2024年は貯蓄をがんばりたい! と思っている方は、預け先についても考えるようにしましょう。

本記事では、元銀行員の筆者が銀行預金を分散させる必要性について解説します。
※編集部注:外部配信先ではハイパーリンクや図表などの画像を全部閲覧できない場合があります。その際はLIMO内でご確認ください。


金融機関が破綻したときに守られるのは元本1000万円とその利息まで
「預金を分散させたほうがいい」といわれるのは、万が一金融機関が破綻したときのリスクに備えるためです。

銀行や信用金庫などの金融機関は顧客の資産を守るために「預金保険制度」に加入していますが、この制度で守られるのは、「元本1000万円とその利息まで」です。

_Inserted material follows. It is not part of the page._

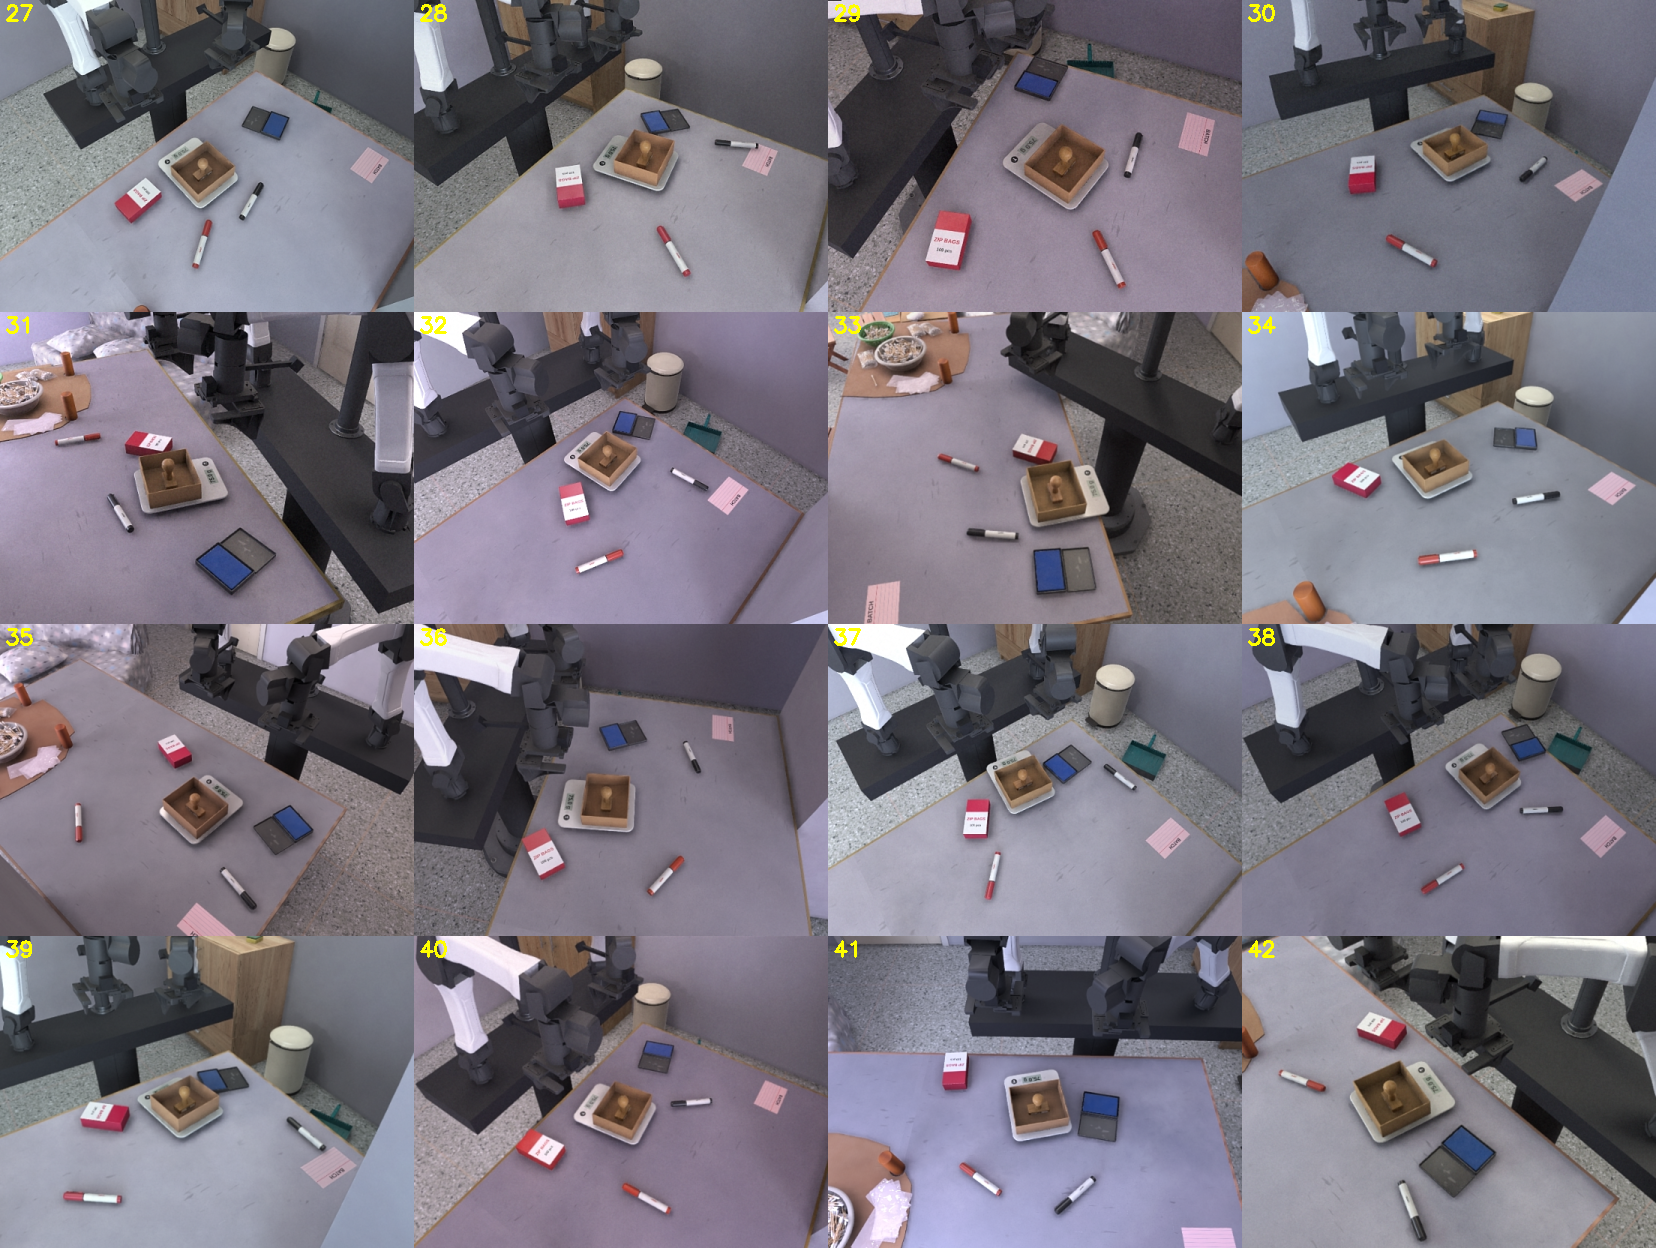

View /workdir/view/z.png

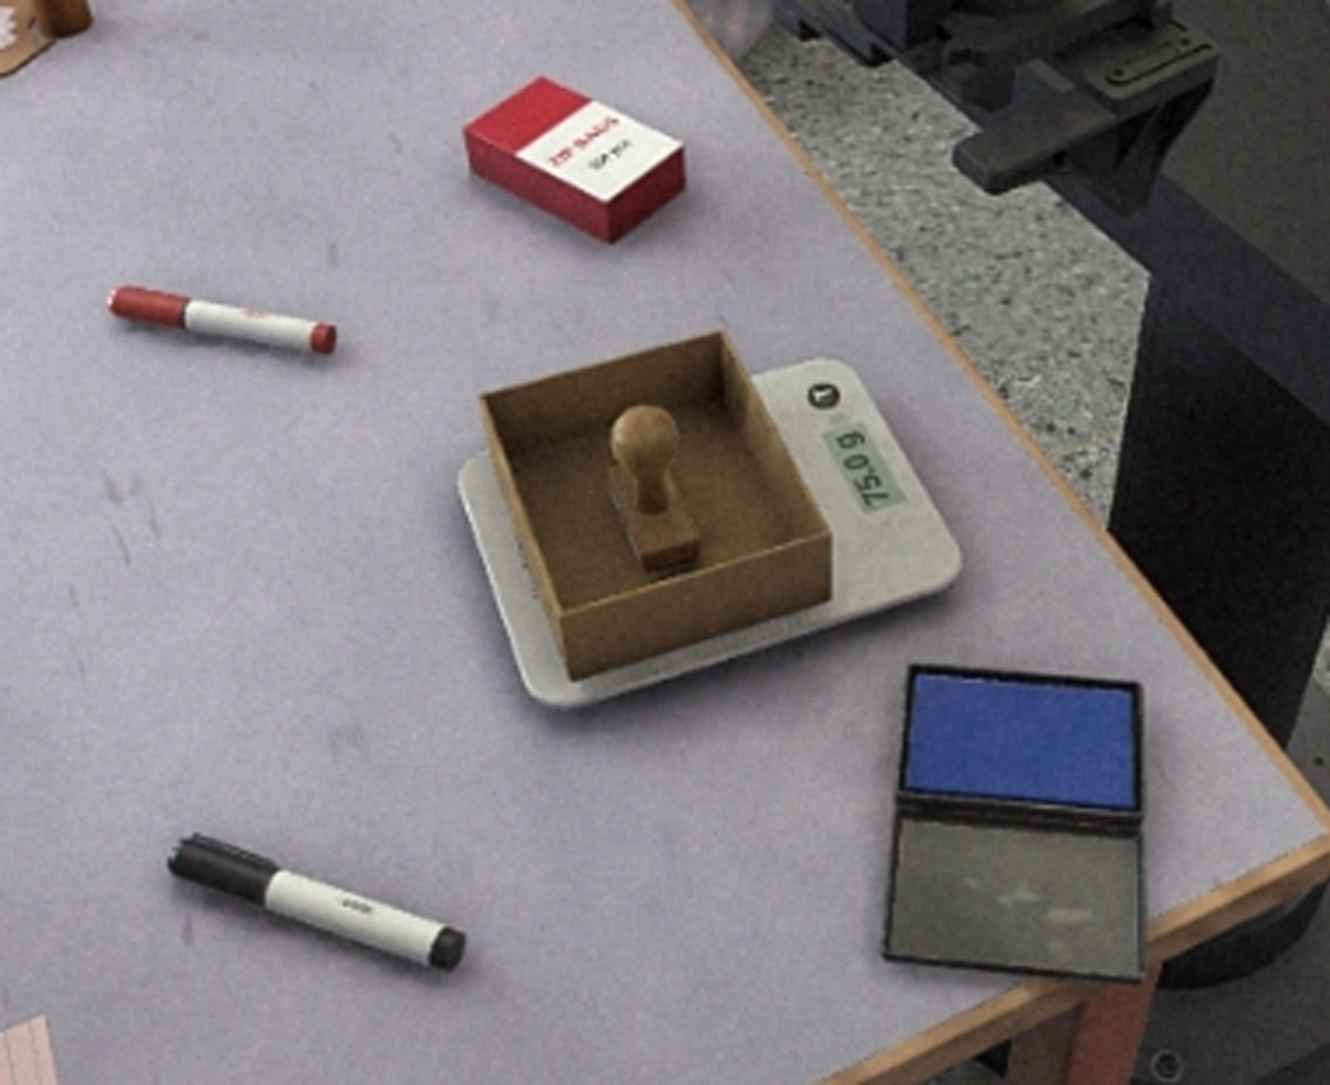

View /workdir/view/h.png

そのため、1つの金融機関に1000万円以上の預金を預けている場合は、金融機関が破綻したときに引き出しができない可能性があります。

●過去にはペイオフが発動されたことがある
「金融機関が破綻することなんてめったにないだろう」と思うかもしれませんが、過去には預金保険制度にしたがって実際にペイオフが発動された例があります。

2010年9月10日、日本振興銀行が経営破綻したことにより、初めてペイオフの発動が行われました。
ペイオフが発動されると、預金保険制度にしたがって元本1000万円とその利息以外は引き出すことができません。

大切な資産を守るためには「利用している金融機関が破綻するはずない」と思い込まず、預金保険制度の仕組みを理解して対策を取ることが大切です。

万が一のリスクに備えて金融機関を分散したほうが安心
金融機関の破綻リスクに備えて資産を守るためには、複数の金融機関に資産を分散することが有効です。

金融広報中央委員会の調査では、「一金融機関に預けた預金金額が一千万円を超えないように、預入れ先を分散した」と答えた人が16.1%となっており、最も多い結果となっています。
管理する口座数が増えるのは億劫に感じるかもしれませんが、大切な資産を守るためには欠かせない行動といえるでしょう。

「決済用預金」は全額保護される
万が一のリスクに備えるためには、「決済用預金」を利用するのもひとつの方法です。

決済用預金とは、「決済サービスを提供できること」、「預金者が払戻しをいつでも請求できること」、「利息がつかないこと」という3つの条件を満たす預金のことを指します。

預金保険制度では、決済用預金については全額保護を受けられるようになっており、1000万円のボーダーを気にする必要がありません。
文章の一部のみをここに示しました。